There is some evidence that autonomic neuropathy may results in prolonged cardiac repolarization in COPD patients. In a case-control study by Stewart et al. [32], 17 COPD patients with autonomic neuropathy were compared to 17 COPD patients without autonomic neuropathy. QTc was significantly longer in COPD patients with autonomic neuropathy. However, autonomic neuropathy was not measured in our study and thus we cannot directly compare the results of the study by Stewart et al. with our findings.

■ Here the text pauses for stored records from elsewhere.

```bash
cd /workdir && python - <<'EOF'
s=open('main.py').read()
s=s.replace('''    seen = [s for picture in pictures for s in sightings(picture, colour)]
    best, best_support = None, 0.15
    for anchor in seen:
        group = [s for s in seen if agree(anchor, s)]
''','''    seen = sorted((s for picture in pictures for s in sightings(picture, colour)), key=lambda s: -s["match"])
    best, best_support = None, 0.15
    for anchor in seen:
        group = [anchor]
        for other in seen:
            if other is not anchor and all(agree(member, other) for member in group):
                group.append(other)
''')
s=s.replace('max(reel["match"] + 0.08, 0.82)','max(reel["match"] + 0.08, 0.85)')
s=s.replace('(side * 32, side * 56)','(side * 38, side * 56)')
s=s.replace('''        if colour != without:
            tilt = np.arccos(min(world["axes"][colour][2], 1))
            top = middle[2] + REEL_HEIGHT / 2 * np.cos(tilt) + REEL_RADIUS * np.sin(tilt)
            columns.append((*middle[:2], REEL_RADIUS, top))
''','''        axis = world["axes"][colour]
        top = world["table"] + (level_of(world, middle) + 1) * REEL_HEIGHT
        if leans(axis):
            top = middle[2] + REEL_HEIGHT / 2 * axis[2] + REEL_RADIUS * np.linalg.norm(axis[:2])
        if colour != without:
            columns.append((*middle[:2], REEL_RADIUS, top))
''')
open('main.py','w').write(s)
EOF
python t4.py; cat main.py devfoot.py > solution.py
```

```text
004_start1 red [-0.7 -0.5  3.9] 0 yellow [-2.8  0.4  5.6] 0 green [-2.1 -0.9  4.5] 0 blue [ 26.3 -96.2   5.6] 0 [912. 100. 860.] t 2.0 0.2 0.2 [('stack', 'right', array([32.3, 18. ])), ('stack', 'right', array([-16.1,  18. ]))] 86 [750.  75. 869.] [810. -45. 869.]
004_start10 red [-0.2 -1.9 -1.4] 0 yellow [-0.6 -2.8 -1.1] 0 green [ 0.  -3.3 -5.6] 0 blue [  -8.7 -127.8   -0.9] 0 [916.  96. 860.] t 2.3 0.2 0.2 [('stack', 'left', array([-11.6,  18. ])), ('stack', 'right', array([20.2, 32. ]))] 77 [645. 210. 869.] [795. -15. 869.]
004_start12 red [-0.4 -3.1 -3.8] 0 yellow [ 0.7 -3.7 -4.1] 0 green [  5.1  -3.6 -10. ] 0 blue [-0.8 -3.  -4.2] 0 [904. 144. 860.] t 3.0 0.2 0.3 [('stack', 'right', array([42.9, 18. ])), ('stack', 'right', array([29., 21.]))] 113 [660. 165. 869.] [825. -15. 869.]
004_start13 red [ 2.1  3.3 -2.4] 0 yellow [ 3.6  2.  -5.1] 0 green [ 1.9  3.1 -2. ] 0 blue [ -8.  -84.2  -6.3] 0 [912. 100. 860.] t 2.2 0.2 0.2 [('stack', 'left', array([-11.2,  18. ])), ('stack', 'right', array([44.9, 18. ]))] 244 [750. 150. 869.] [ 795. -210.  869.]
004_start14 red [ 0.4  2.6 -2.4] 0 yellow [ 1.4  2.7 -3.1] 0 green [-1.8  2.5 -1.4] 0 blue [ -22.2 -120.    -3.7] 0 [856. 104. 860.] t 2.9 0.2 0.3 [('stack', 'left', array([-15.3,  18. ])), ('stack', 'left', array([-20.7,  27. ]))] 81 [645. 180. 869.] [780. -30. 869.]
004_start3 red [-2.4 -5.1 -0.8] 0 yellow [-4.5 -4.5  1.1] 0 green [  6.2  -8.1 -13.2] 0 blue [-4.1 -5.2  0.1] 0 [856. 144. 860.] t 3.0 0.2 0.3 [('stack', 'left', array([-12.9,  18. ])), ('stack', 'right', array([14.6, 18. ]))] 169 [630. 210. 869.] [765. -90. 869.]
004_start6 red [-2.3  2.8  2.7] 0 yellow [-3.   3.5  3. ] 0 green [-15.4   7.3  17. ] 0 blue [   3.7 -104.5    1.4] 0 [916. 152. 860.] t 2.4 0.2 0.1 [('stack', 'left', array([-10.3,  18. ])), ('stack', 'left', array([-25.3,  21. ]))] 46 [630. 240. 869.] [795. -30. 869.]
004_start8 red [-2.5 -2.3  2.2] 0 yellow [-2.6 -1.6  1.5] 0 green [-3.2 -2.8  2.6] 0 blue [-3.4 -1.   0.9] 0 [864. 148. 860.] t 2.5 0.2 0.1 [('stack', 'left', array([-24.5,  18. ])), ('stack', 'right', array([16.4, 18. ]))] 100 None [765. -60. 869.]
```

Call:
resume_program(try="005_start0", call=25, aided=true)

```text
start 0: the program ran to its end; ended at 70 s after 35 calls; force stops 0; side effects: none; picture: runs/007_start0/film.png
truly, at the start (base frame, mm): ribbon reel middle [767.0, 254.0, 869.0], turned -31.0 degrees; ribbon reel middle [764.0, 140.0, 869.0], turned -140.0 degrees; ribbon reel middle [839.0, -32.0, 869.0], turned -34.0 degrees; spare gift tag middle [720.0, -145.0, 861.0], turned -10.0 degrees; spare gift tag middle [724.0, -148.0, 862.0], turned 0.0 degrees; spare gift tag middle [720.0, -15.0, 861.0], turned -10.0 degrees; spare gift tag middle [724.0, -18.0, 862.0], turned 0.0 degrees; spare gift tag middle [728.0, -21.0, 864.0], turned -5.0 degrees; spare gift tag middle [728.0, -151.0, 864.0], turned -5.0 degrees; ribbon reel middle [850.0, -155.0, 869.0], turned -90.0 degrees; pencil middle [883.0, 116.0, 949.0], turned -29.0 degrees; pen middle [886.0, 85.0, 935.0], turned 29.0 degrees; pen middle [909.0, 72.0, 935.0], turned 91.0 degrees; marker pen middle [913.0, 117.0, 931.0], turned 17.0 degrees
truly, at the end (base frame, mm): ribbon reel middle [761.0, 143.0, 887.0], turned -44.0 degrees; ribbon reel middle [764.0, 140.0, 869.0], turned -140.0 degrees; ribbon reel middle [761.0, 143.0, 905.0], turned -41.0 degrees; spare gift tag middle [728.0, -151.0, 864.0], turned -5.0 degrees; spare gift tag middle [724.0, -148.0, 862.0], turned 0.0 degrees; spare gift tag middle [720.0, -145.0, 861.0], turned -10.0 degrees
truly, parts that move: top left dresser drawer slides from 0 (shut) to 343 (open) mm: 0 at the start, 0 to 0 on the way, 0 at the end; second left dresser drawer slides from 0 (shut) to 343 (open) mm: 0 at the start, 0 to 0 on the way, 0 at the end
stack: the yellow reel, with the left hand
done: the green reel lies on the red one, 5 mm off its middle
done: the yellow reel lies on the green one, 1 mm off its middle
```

The current study has some limitations. We performed standard resting 12-lead ECG and not continuous 24-h ECG. Therefore it is not possible to evaluate the prevalence of alteration in cardiac repolarization both during a longer daytime period and during sleep. Furthermore, the cross-sectional study design does not allow to establish a causal relationship between altered cardiac repolarization in COPD patients and malignant ventricular arrhythmias and SCD, respectively. If prolonged cardiac repolarization promotes sudden cardiac death in COPD patients is currently unknown. Further controlled and longitudinal studies are needed to evaluate if prolonged cardiac repolarization promotes malignant ventricular arrhythmia and SCD in COPD patients.

Conclusion

In conclusion, our findings suggest that one third of a typical COPD population has altered cardiac repolarization and increased dispersion of repolarization, which may be related to hypoxia. Altered cardiac repolarization may expose these patients to an increased risk for malignant ventricular arrhythmias and SCD.